Even though the Armistice had been signed, and World War I hostilities had ceased, letters from Rock-dale servicemen—written before the guns stopped firing—continued to be published in The Reporter. One described watching two ships collide in the North Sea, costing the lives of 500 men.
With the Armistice, the United States was demobilizing as 1.7 million soldiers and sailors prepared to stand down from the war and return home. “It will take some time,” said Gen. Peyton March.
As the war ended, three Rockdale servicemen were listed as missing in action, even though parents of one were clinging to the hope of mistaken identity, having received a letter from him written well after the date the Army listed him as a MIA.
The Reporter noted: “Leonard Isaacs was able to fight off several bouts of the flu, coming out as the winner and with a good crop of whiskers to boot.”
FORTY YEARS AGO....
Visitors at a Rock-dale City Council meeting expressed concern that a delinquent tax sale involving 17 pieces of local property was advertised in the Cameron newspaper and not in The Reporter.
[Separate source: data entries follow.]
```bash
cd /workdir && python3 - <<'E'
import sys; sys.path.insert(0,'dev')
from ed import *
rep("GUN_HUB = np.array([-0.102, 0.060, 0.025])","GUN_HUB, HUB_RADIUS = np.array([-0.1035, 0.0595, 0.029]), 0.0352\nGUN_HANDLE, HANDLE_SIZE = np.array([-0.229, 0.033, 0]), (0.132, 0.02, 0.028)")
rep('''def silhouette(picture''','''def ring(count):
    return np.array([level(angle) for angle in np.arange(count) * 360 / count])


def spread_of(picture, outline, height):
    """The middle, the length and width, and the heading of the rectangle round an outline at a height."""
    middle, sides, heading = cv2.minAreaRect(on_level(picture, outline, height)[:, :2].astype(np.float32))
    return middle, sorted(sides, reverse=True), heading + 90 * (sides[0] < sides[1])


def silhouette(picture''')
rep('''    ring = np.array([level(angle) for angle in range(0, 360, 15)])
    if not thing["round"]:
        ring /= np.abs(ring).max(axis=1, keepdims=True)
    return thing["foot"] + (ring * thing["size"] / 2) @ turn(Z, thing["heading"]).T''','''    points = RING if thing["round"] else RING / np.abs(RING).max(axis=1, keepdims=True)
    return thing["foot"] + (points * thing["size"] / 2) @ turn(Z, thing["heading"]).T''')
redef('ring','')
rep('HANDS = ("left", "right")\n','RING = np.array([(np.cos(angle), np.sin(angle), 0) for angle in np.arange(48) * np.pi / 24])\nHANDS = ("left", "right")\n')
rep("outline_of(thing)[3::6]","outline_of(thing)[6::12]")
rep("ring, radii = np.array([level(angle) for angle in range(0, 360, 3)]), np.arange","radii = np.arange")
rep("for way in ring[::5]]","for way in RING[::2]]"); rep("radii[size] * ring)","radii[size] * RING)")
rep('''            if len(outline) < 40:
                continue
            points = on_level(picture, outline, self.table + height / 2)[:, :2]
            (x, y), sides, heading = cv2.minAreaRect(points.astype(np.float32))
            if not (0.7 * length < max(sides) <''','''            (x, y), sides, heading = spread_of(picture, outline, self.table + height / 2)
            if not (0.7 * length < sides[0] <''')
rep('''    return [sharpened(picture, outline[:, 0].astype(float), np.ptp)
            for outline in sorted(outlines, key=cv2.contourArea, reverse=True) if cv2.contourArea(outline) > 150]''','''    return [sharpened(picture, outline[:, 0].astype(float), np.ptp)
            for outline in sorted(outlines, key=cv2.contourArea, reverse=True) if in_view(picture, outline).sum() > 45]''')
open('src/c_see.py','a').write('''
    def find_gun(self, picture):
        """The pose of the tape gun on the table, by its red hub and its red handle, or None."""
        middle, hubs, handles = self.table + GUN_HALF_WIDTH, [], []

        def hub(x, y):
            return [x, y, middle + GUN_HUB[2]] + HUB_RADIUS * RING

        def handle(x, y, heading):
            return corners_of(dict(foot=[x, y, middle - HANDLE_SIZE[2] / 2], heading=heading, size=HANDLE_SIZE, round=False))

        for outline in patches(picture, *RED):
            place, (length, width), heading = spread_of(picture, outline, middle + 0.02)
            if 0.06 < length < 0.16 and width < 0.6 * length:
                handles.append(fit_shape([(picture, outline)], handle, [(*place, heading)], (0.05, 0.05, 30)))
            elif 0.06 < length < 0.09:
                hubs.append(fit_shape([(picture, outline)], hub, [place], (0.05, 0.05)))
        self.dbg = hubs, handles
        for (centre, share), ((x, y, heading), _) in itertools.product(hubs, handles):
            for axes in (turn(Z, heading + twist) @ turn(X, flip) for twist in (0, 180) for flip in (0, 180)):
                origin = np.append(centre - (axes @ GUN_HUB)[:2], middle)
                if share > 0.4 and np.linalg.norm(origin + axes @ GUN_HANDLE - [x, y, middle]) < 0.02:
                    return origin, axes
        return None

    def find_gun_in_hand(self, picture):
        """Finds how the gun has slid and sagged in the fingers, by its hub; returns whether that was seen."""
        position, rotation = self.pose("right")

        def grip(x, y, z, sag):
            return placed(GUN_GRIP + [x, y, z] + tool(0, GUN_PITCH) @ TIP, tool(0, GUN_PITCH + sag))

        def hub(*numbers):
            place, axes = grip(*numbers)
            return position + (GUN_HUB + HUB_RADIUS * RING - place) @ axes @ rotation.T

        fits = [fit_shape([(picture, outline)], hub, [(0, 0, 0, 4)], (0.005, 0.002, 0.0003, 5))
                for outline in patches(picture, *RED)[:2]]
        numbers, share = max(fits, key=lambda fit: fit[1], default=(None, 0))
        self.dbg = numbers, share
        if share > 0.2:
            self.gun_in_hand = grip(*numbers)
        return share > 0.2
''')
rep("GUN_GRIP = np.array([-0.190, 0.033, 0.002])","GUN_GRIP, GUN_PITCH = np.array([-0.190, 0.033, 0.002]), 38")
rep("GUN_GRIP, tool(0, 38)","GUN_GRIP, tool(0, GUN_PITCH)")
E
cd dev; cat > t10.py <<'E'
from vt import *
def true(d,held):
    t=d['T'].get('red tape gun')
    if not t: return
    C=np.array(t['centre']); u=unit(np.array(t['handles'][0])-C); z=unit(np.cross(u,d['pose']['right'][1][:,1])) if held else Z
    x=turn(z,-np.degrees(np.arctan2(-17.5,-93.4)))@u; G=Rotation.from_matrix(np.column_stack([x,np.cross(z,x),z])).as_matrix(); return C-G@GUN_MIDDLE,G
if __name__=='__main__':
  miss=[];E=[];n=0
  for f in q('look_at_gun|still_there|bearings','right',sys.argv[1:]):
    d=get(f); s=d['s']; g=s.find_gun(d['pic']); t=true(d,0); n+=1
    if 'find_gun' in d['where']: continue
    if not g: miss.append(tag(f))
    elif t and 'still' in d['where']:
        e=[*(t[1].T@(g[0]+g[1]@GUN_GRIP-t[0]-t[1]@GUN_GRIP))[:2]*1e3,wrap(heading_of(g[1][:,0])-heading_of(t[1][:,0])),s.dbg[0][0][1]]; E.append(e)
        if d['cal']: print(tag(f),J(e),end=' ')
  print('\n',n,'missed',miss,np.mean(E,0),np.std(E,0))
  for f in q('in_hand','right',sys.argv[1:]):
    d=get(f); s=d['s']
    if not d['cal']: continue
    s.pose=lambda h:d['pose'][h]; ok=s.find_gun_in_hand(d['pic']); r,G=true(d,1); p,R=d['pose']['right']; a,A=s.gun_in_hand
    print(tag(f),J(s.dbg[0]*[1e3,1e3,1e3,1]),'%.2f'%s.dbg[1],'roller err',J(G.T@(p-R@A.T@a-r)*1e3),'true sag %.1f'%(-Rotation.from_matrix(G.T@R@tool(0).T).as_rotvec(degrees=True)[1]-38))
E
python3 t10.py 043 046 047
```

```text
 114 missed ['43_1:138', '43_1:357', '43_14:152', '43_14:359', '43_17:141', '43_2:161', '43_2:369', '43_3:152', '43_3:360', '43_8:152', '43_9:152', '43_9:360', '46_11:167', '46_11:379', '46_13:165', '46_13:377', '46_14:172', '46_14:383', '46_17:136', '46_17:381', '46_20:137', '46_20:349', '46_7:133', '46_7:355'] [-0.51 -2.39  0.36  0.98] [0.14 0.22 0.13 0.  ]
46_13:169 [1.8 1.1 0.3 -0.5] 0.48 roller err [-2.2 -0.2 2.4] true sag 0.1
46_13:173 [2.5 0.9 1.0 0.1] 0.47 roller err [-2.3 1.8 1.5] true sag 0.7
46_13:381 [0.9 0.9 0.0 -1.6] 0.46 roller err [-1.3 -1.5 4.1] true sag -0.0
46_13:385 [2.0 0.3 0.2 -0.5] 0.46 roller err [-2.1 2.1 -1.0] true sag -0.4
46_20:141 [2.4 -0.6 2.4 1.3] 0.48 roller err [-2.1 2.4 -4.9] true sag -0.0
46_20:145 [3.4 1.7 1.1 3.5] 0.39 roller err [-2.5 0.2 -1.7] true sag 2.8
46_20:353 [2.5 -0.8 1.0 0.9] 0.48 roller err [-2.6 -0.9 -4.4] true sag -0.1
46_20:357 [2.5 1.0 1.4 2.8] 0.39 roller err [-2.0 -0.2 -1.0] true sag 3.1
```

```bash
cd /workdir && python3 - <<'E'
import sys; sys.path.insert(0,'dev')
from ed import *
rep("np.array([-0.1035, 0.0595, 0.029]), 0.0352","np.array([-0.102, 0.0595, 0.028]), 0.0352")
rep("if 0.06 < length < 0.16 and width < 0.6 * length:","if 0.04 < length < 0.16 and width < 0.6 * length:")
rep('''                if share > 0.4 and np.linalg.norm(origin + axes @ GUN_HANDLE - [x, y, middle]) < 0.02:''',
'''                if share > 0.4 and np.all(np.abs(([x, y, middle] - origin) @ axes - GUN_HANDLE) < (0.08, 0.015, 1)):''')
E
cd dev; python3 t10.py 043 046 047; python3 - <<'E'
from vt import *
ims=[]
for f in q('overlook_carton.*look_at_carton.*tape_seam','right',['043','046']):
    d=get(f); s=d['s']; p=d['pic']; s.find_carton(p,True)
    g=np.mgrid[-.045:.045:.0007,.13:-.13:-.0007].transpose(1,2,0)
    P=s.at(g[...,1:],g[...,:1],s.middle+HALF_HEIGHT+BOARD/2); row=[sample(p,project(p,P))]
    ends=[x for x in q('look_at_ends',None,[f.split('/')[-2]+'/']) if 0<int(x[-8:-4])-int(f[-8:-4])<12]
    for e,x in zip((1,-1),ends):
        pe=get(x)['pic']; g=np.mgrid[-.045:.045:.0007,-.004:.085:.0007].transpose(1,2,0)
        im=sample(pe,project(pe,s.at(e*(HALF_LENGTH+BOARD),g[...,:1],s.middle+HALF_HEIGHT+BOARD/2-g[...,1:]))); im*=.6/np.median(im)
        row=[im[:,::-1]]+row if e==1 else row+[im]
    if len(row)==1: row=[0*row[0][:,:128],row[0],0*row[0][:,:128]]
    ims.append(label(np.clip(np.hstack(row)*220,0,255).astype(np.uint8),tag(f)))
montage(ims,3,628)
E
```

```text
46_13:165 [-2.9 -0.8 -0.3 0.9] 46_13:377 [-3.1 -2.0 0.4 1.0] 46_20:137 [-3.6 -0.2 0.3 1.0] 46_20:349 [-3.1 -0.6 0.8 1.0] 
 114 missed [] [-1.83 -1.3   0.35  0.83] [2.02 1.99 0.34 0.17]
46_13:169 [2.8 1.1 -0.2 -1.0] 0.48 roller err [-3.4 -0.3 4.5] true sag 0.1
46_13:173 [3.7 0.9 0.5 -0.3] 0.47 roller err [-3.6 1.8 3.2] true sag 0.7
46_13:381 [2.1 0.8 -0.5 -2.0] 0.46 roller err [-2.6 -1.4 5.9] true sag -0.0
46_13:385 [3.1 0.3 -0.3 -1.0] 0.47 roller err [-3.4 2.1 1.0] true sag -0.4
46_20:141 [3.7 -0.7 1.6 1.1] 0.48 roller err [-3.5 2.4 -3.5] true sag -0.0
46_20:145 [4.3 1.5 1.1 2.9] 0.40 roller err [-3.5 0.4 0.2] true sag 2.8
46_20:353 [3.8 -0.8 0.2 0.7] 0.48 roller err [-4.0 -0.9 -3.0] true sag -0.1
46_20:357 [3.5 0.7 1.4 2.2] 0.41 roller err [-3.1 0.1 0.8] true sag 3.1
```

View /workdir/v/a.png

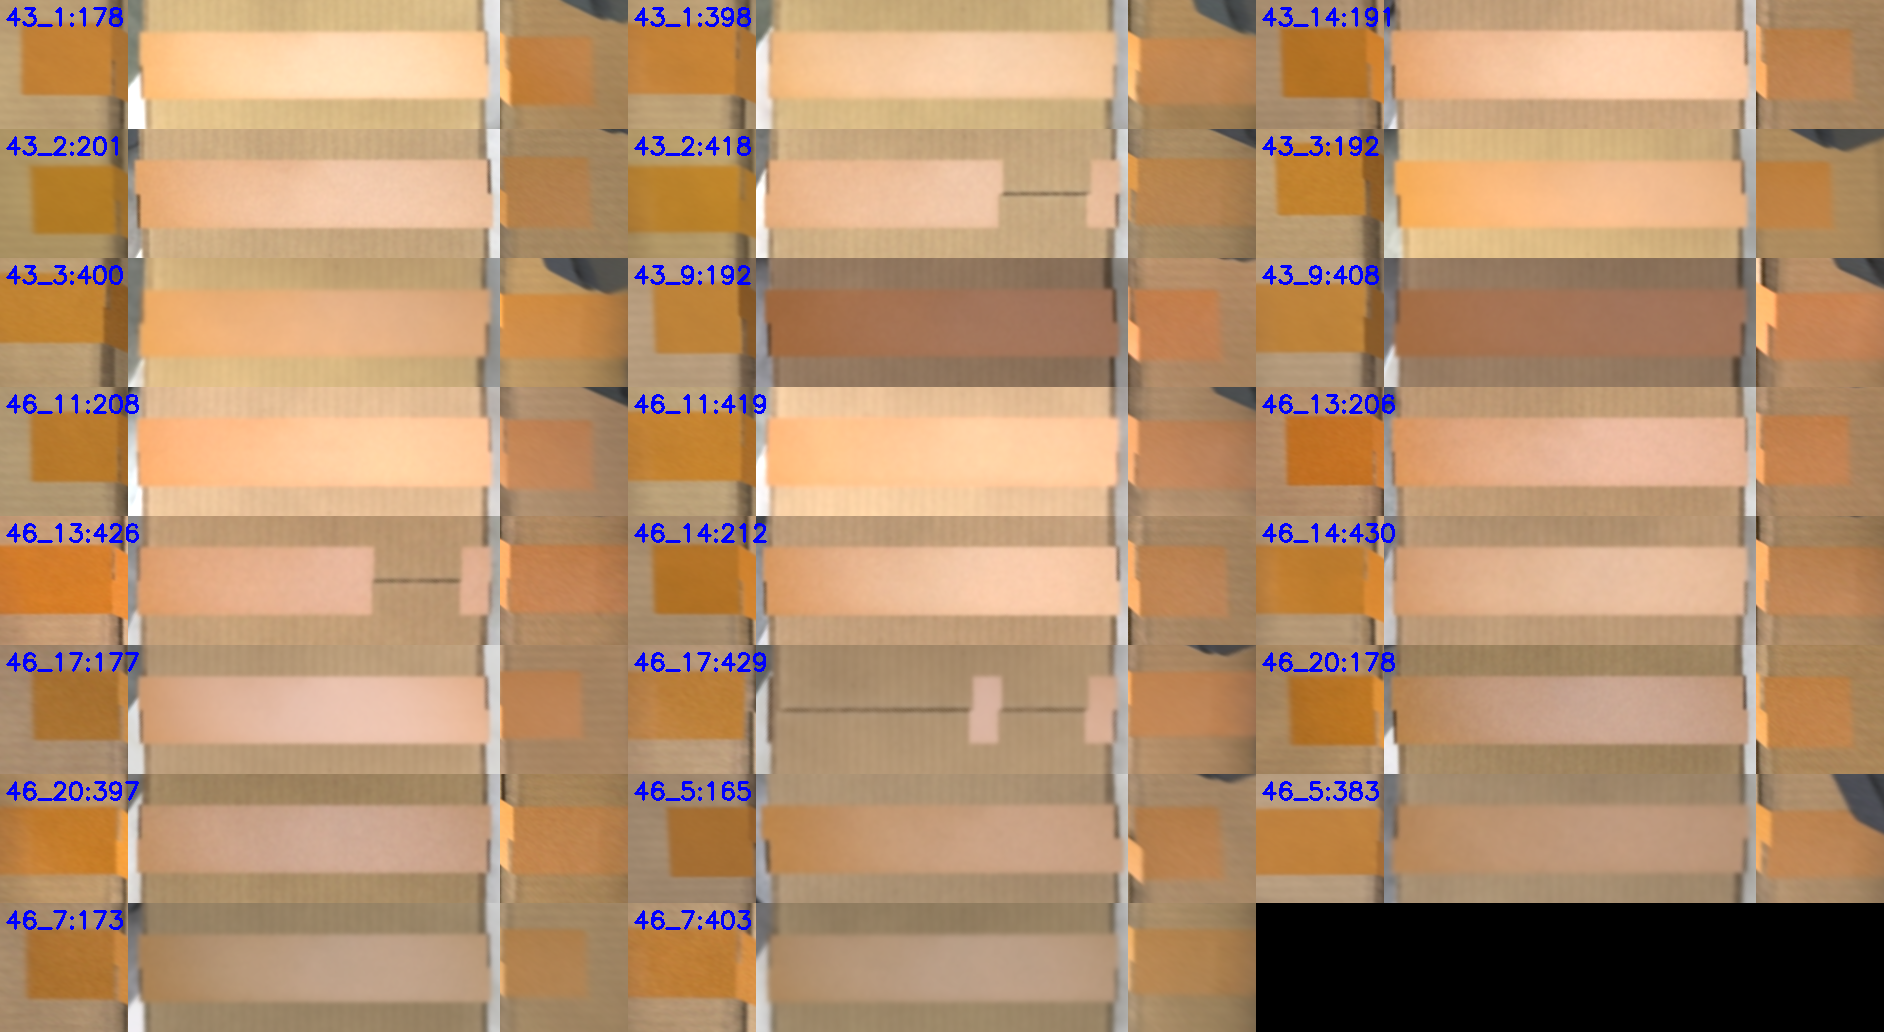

Records in the United Steelworkers of America Local 4895 Union Hall were set on fire in what investigators termed an attempted arson. The building did not catch fire and Local officials said the majority of records could be re-typed.
Rockdale City Council East Ward Member Margie Abbott was named the 1978 recipient of the President’s Award by the Central Texas Council of Governments.
Lexington came from behind to defeat Flatonia with a last-quarter TD drive, lifting the Eagles to 9-0. Lexington was to go after the first 10-0 regular season in school history with a home game against Somerville.
TWENTY YEARS AGO....
Public concern was growing as Brookshire Bros. corporate officers said the company had not yet decided whether to rebuild its Rock-dale store, leveled in a July 7 fire.
With endorsements from the City of Rockdale and Milam County, the Texas Dept. of Transportation pronounced itself “ready to move” on a US 79 loop around Rockdale.
Officers from the Milam County Sheriff’s Department, Department of Public Safety, Texas Parks & Wildlife and a constable teamed up to pull four Thorndale area youths from the San Gabriel River. Three of the youths had been attempting to rescue the fourth, who had been swept downstream.
Casey Creghan’s Tiger gridders defeated Taylor 29-14 and claimed Big Blue’s first outright district football title in 19 years.
TEN YEARS AGO....
It was over. Power to the last Alcoa potline remaining online was cut, ending the 56-year smelting history of Alcoa’s Rockdale Operations.
The Rockdale Ministerial Alliance was sponsoring a benefit for Alcoa employees affected by the smelter’s closing.
An 18-year-old Cameron man admitted to a series if rapes in that town in 2006 and 2007 and was to find out his punishment in a sentencing hearing.
It was a “win-and-in” final game situation for Jeff Miller’s Tiger football team and Big Blue won 42-21 over Taylor to punch its ticket to the state football playoffs.